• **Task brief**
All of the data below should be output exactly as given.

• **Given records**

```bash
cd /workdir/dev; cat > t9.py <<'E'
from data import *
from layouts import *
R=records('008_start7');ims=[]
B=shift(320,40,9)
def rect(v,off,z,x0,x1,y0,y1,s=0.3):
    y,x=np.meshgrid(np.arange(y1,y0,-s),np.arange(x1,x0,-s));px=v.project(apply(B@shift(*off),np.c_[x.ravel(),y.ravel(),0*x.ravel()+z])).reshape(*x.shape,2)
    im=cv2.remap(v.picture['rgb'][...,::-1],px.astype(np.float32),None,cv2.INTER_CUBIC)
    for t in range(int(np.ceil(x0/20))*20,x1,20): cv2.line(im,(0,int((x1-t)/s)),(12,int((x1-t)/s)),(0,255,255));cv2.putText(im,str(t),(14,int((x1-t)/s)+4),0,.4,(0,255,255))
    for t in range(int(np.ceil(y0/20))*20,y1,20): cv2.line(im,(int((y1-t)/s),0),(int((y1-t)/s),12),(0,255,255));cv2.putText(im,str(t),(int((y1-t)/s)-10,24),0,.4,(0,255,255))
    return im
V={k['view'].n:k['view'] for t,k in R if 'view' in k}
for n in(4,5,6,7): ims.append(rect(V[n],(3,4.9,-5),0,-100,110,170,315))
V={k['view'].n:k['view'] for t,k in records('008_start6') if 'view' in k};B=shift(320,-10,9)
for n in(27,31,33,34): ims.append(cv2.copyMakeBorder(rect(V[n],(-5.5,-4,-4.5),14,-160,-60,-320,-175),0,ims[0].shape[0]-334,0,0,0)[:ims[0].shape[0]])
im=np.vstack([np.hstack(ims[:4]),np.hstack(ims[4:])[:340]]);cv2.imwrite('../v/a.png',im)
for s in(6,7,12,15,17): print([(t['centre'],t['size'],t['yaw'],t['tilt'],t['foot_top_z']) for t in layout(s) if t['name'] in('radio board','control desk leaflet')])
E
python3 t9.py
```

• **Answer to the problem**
```bash
cd /workdir/dev; cat > t9.py <<'E'
from data import *
from layouts import *
R=records('008_start7');ims=[]
B=shift(320,40,9)
def rect(v,off,z,x0,x1,y0,y1,s=0.3):
    y,x=np.meshgrid(np.arange(y1,y0,-s),np.arange(x1,x0,-s));px=v.project(apply(B@shift(*off),np.c_[x.ravel(),y.ravel(),0*x.ravel()+z])).reshape(*x.shape,2)
    im=cv2.remap(v.picture['rgb'][...,::-1],px.astype(np.float32),None,cv2.INTER_CUBIC)
    for t in range(int(np.ceil(x0/20))*20,x1,20): cv2.line(im,(0,int((x1-t)/s)),(12,int((x1-t)/s)),(0,255,255));cv2.putText(im,str(t),(14,int((x1-t)/s)+4),0,.4,(0,255,255))
    for t in range(int(np.ceil(y0/20))*20,y1,20): cv2.line(im,(int((y1-t)/s),0),(int((y1-t)/s),12),(0,255,255));cv2.putText(im,str(t),(int((y1-t)/s)-10,24),0,.4,(0,255,255))
    return im
V={k['view'].n:k['view'] for t,k in R if 'view' in k}
for n in(4,5,6,7): ims.append(rect(V[n],(3,4.9,-5),0,-100,110,170,315))
V={k['view'].n:k['view'] for t,k in records('008_start6') if 'view' in k};B=shift(320,-10,9)
for n in(27,31,33,34): ims.append(cv2.copyMakeBorder(rect(V[n],(-5.5,-4,-4.5),14,-160,-60,-320,-175),0,ims[0].shape[0]-334,0,0,0)[:ims[0].shape[0]])
im=np.vstack([np.hstack(ims[:4]),np.hstack(ims[4:])[:340]]);cv2.imwrite('../v/a.png',im)
for s in(6,7,12,15,17): print([(t['centre'],t['size'],t['yaw'],t['tilt'],t['foot_top_z']) for t in layout(s) if t['name'] in('radio board','control desk leaflet')])
E
python3 t9.py
```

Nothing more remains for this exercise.